Wednesday, December 18, 2024

Reading on diverse topics

 Stoicism

Gist

Stoicism was a school founded in Athens by Zeno of Citium around 301 BC. 

Three Stoic principal leaders: Marcus Aurelius, Epictetus, Seneca

“Stoicism teaches how to keep a calm and rational mind no matter what happens to you and it helps you understand and focus on what you can control and not worry about and accept what you can't control.”

A. 10 principles

1.Live in Agreement with Nature – The Stoic Goal of Life

The ultimate goal of life was agreed by all ancient schools of philosophy to be ‘Eudaimonia’. Eudaimonia – is a bit tricky to translate. Think of it as the supreme happiness or fulfilment attainable by human beings.

‘Living in agreement with nature’ is about behaving rationally like a human instead of randomly (and out of passion) like a beast.

2 Live by Virtue – It Is the Highest of All Goods

What the Stoics meant with ‘virtue’ was excelling or flourishing in terms of our rational human nature. .. ‘Virtue’ really refers to excelling at one’s own character and applying reason in a manner that’s healthy and praiseworthy. .. The Stoics classified these different forms of virtue under four broad headings, the four cardinal virtues:

Wisdom or Prudence (vidya, jnanam)

Justice or Fairness (samatvam)

Courage or Fortitude (dhairyam)

Self-Discipline or Temperance (yama and niyama)

Virtue must be its own reward. You do something because it is the right thing to do. Doing the right thing is enough, it’s your nature and it’s your job. (Cf. Buddha’s teaching).

3 Focus on What You Can Control, Accept What You Can’t

(This message comes like a refrain in Swami Paramrthananda’s discourse on Gita.)

Some things are up to us and some things are not up to us. ‘Up to us’ are our voluntary choices, namely our actions and judgements. Thoughts, judgements, actions are up to us; everything else like body, health and death, job, wealth and reputation, outside events and other people’s actions, are not up to us.

“It makes us completely and utterly responsible for the single most important thing in life, depriving us of any excuses for not flourishing and attaining the best possible life, because this is always within our grasp.” Donald Robertson

“We can control our behavior but not their outcomes – let alone the outcomes of other people’s behaviours.” Massimo Pigliucci (Cf. karmanyevadhikaraste).

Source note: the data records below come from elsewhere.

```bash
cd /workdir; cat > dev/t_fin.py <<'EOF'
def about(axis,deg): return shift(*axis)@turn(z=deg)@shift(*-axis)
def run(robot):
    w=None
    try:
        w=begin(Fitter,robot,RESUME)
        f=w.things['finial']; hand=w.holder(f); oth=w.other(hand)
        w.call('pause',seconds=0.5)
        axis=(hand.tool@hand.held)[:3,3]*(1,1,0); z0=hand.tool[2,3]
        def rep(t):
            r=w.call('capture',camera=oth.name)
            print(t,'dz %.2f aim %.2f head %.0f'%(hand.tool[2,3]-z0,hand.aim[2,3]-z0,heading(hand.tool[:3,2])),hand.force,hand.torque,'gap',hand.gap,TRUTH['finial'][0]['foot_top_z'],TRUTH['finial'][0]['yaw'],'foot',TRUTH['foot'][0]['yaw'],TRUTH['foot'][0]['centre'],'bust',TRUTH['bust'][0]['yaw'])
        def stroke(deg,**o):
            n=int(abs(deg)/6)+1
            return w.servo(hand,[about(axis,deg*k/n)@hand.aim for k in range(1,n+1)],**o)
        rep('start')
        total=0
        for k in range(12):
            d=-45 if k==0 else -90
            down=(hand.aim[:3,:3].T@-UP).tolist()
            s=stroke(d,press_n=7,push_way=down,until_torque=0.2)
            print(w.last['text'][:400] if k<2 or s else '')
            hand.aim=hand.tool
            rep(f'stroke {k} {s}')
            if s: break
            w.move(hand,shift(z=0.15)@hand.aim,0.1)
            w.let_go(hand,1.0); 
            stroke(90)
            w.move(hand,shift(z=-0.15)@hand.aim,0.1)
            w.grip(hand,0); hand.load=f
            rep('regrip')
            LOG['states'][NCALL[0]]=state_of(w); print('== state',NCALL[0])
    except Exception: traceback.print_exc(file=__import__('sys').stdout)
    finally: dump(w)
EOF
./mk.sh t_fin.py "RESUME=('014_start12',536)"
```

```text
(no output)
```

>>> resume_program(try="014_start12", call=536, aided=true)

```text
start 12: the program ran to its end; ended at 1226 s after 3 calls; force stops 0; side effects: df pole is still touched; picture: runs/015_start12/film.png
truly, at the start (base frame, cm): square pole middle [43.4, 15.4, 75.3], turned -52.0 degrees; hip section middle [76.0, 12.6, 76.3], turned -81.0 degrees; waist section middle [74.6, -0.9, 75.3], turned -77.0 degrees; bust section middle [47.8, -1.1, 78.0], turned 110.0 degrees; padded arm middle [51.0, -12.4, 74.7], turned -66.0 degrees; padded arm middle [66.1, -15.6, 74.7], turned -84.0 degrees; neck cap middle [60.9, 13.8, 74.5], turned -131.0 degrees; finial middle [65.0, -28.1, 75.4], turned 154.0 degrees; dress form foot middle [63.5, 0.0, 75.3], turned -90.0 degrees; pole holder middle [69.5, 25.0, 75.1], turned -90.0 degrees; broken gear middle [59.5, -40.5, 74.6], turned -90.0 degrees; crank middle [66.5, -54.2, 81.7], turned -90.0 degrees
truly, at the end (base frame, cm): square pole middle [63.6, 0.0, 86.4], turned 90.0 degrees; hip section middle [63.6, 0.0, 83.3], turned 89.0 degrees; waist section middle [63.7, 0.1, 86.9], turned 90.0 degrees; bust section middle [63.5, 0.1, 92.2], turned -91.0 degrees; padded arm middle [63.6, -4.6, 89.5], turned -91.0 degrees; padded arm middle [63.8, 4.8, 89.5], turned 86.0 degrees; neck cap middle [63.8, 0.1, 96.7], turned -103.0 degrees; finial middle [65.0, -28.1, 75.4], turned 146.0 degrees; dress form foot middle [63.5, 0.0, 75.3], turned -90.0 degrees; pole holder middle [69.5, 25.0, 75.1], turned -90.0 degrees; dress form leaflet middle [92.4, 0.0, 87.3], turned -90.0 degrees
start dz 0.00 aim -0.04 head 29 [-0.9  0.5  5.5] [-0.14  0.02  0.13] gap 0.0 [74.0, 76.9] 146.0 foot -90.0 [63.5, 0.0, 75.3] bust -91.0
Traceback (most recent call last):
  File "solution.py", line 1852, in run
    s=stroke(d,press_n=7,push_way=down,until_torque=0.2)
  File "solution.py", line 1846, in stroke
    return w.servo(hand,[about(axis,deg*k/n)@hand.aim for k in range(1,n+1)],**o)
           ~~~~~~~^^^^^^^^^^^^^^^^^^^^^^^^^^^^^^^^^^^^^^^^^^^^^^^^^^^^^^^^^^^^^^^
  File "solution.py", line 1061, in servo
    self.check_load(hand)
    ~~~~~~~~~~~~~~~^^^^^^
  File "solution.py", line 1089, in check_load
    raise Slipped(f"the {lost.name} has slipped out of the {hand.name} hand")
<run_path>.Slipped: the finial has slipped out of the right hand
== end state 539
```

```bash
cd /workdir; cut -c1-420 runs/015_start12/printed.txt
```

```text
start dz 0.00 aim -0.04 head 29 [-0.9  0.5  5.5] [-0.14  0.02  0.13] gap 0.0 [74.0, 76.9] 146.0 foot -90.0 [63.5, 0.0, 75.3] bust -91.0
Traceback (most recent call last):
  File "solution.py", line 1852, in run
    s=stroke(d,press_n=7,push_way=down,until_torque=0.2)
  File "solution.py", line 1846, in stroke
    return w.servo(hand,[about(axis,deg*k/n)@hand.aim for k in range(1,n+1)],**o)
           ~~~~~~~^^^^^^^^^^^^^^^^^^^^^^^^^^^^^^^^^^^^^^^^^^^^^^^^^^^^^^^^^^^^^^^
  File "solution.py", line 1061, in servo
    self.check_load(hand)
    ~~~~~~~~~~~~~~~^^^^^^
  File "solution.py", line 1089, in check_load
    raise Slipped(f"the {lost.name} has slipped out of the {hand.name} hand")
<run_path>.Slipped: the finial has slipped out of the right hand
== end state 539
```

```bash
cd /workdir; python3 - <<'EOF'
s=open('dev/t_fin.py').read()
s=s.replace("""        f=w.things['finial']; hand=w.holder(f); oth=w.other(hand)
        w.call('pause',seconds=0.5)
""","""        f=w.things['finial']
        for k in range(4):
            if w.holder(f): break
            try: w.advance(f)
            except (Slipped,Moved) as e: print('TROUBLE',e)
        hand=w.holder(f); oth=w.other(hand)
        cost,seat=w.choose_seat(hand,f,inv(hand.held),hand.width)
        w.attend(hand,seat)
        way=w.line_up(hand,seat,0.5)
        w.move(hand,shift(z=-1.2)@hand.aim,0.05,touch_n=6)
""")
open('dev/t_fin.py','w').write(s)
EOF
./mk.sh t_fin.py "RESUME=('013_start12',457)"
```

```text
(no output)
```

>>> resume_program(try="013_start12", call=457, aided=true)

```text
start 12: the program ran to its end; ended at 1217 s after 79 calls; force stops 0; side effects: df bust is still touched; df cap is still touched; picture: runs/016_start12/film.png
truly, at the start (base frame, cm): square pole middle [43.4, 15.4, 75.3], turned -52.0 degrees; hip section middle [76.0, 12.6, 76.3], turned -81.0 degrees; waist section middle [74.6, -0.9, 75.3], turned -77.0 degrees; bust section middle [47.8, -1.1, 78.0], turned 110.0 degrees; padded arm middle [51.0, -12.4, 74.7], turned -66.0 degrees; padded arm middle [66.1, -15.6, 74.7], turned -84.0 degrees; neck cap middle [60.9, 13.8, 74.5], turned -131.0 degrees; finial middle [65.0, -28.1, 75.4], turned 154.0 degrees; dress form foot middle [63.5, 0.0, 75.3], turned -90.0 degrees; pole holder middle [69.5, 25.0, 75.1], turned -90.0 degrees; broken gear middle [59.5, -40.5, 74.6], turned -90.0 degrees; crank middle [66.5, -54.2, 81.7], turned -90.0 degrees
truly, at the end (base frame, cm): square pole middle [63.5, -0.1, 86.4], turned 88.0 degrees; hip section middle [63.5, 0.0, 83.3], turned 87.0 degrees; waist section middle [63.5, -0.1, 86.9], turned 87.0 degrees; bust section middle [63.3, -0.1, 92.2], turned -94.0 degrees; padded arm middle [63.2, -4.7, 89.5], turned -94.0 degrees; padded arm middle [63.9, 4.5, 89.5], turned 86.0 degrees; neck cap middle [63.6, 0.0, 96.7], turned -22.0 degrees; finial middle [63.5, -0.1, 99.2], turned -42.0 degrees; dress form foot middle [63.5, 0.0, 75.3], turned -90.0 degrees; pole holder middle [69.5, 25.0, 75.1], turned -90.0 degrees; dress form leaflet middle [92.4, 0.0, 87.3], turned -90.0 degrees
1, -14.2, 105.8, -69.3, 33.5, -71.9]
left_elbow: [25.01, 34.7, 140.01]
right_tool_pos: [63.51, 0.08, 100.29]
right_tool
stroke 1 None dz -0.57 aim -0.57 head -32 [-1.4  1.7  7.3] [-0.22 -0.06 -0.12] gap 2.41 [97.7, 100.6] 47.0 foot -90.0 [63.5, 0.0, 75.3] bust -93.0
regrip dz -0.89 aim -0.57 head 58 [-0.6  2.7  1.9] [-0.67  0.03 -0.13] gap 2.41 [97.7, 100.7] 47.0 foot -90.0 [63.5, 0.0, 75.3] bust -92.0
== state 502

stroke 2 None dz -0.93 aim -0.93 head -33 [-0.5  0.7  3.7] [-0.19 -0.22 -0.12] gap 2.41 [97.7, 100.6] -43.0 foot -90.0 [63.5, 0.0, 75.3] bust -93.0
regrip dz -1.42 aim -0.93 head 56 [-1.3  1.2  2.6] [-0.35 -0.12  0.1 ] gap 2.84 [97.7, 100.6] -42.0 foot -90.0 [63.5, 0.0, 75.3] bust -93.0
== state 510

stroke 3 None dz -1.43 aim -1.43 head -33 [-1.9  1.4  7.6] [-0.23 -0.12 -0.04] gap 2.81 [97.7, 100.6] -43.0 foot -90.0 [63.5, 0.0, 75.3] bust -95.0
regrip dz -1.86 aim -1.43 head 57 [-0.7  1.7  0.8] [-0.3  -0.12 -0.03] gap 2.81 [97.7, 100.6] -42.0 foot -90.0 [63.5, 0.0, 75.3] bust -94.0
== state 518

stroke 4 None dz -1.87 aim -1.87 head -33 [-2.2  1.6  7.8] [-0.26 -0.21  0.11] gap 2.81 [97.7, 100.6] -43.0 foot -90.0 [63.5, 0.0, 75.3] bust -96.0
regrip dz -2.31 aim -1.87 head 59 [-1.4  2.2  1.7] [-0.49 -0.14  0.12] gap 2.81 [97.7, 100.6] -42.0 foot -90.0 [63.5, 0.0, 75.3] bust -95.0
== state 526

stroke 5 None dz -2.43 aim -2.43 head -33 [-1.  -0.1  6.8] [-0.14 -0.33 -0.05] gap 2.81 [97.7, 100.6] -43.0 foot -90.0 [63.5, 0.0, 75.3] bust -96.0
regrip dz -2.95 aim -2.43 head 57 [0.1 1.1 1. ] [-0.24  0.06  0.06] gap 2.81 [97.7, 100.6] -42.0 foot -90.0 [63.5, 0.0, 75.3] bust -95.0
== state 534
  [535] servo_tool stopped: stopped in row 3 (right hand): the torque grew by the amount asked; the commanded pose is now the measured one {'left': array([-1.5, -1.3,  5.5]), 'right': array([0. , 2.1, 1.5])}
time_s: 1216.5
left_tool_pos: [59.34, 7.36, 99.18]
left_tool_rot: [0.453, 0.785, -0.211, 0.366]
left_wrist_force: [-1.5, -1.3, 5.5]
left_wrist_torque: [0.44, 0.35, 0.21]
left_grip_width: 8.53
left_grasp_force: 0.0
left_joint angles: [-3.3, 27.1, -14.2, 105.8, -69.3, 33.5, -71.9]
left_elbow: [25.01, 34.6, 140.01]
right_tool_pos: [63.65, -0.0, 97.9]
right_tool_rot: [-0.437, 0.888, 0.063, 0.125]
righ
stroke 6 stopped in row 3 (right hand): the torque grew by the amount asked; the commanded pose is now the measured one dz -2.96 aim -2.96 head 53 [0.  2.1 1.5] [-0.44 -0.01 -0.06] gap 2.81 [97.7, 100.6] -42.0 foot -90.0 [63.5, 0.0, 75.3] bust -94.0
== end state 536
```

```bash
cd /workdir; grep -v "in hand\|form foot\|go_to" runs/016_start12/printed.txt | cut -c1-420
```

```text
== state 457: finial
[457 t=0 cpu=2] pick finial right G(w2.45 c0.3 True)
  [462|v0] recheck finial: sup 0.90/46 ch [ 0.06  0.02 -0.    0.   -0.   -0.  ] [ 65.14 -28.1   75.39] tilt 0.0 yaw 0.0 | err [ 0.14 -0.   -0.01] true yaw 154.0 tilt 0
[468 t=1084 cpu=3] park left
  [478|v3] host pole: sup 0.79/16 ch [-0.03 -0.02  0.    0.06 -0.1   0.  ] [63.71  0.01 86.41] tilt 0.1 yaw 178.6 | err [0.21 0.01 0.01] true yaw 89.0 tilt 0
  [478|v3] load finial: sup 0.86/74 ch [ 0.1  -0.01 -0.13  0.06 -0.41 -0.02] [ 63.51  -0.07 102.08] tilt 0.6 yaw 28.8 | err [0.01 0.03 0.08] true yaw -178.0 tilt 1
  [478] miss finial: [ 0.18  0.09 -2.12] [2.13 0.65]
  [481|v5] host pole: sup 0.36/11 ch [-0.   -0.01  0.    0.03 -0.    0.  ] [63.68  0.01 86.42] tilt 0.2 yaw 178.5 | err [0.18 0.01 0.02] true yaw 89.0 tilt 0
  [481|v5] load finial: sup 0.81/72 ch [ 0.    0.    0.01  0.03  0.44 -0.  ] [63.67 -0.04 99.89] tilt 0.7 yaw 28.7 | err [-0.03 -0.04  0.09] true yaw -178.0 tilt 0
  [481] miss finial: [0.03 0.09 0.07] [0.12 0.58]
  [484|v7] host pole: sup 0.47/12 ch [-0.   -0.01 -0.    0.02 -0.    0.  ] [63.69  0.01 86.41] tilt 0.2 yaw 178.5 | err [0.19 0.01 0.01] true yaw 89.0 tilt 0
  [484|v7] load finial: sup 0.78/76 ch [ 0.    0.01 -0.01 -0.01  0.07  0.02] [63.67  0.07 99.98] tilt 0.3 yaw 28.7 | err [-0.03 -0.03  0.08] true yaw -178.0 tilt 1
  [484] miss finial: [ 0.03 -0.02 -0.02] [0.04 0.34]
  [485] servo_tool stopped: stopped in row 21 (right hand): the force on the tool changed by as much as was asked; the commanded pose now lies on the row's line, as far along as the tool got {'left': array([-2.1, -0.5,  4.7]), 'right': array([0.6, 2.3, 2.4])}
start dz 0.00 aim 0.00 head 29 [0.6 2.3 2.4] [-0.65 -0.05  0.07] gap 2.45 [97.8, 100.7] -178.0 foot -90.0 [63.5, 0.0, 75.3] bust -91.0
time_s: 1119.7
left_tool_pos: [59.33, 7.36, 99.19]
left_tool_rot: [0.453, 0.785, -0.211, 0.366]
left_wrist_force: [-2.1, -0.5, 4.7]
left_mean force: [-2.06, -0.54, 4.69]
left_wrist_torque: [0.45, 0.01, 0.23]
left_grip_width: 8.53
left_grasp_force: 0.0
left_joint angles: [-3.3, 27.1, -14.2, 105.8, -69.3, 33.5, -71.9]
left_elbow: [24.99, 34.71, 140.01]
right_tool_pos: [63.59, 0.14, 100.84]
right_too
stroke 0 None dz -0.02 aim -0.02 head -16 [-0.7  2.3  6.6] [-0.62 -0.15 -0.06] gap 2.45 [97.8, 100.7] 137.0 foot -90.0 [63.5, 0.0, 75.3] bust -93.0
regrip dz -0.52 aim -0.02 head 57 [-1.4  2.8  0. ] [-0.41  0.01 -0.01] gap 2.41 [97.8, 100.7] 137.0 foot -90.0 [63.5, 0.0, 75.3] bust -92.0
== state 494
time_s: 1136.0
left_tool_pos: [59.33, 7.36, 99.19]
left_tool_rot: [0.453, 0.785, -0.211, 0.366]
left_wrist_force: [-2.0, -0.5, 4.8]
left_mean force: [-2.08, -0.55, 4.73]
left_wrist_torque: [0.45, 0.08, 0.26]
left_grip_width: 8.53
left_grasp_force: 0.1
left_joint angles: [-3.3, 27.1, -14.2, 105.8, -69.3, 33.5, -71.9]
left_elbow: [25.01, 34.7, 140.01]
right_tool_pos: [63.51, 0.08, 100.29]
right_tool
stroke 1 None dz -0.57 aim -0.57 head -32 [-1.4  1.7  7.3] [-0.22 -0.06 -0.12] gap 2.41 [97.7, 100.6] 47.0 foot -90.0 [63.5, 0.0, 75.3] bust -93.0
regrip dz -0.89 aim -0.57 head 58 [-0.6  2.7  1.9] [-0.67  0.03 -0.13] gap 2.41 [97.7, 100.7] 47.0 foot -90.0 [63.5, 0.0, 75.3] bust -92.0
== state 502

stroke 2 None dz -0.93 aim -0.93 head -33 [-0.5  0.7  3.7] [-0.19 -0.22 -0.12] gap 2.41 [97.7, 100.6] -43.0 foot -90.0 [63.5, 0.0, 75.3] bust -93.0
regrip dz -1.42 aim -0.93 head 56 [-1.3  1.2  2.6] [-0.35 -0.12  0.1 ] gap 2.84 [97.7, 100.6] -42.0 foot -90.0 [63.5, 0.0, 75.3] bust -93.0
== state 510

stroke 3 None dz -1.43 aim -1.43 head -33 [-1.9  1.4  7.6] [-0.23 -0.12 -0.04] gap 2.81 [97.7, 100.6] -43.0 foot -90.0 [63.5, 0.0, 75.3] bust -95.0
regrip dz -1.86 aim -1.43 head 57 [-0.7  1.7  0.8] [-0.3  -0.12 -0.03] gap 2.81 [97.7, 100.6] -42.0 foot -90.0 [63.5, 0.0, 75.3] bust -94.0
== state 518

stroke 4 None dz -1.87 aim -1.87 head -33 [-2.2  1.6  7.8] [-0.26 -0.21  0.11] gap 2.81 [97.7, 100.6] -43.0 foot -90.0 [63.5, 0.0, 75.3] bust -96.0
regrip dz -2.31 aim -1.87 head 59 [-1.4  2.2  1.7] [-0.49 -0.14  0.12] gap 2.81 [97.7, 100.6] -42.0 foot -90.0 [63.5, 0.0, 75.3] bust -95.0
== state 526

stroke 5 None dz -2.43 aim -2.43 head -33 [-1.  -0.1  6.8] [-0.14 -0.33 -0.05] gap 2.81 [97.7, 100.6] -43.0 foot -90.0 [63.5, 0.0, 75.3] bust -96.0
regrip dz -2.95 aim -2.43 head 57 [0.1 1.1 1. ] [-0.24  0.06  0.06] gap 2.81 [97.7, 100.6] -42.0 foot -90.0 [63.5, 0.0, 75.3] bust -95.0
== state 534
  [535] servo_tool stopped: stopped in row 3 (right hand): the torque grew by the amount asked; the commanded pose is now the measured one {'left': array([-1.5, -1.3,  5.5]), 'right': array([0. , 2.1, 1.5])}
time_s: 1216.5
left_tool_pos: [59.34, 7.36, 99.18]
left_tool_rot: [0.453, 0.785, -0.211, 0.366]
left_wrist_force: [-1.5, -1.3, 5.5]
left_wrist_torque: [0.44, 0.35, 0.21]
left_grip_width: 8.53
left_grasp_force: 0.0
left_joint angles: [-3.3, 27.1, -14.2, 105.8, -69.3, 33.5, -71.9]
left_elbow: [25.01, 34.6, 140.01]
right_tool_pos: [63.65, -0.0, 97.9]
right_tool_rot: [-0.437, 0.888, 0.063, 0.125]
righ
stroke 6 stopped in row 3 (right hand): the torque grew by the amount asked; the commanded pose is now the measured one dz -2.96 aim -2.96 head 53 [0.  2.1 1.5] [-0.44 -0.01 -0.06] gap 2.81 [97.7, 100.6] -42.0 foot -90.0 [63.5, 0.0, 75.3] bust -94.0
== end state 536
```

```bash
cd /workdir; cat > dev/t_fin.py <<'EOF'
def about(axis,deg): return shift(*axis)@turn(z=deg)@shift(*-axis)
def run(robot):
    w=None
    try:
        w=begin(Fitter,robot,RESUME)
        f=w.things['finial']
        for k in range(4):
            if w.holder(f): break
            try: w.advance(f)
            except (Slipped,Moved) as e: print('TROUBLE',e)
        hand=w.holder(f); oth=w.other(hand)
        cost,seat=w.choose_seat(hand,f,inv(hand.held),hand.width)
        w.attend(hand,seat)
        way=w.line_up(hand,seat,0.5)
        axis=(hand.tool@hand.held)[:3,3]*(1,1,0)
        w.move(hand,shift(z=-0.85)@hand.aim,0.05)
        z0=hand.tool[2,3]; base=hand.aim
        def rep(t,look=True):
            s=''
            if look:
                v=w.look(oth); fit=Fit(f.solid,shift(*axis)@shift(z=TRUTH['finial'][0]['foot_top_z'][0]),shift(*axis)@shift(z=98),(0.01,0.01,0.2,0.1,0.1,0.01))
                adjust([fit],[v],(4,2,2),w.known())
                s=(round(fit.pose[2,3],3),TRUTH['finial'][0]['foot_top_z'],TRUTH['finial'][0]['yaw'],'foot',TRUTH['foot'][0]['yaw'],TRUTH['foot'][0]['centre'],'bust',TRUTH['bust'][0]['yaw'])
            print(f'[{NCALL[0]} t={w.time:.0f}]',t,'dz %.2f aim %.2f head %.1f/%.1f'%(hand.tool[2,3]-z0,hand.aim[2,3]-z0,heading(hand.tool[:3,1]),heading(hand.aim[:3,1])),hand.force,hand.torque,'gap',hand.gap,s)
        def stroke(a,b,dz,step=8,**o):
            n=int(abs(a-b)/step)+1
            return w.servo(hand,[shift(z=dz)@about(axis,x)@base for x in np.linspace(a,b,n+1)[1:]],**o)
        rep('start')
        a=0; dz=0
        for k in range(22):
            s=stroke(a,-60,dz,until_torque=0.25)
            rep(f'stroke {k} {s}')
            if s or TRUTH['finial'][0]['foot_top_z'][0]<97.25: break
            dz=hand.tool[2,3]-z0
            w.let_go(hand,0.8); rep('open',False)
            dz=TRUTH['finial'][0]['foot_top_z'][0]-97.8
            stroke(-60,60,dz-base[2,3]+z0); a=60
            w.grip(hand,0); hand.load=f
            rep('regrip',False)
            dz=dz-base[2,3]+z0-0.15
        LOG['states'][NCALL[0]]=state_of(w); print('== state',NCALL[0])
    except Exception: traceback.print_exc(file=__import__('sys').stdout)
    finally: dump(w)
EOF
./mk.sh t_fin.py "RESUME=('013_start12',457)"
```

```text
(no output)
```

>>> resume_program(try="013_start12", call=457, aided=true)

4 Distinguish Between Good, Bad, and (‘Preferred’) Indifferent Things

The good things include the cardinal virtues; the bad things include the opposites of these virtues (folly, injustice, cowardice, and indulgence). Indifferent things include all the rest, but mainly health, wealth, and reputation.

We should learn to be ‘indifferent towards indifferent things’ and learn to be satisfied with whatever nature puts on our plates.

Stoics differentiated between ‘preferred’ and ‘dispreferred’ indifferent things. Indifferent things such as good health, friendship, wealth, and good looks were classified as preferred indifferents, while their opposites were dispreferred indifferents.

People will always prefer joy over pain, wealth over poverty, and good health over sickness – so go ahead and look for those things, but in accord with virtue.

It is not what you have or don’t have but what you do with it that matters.

5 Take Action – The True Philosopher Is a Warrior of the Mind

Donald Robertson, “Events are not determined to happen in a particular way, regardless of what you do, but rather along with what you do… The outcome of events still often depends on your actions.” (ma sangostvakarmani.)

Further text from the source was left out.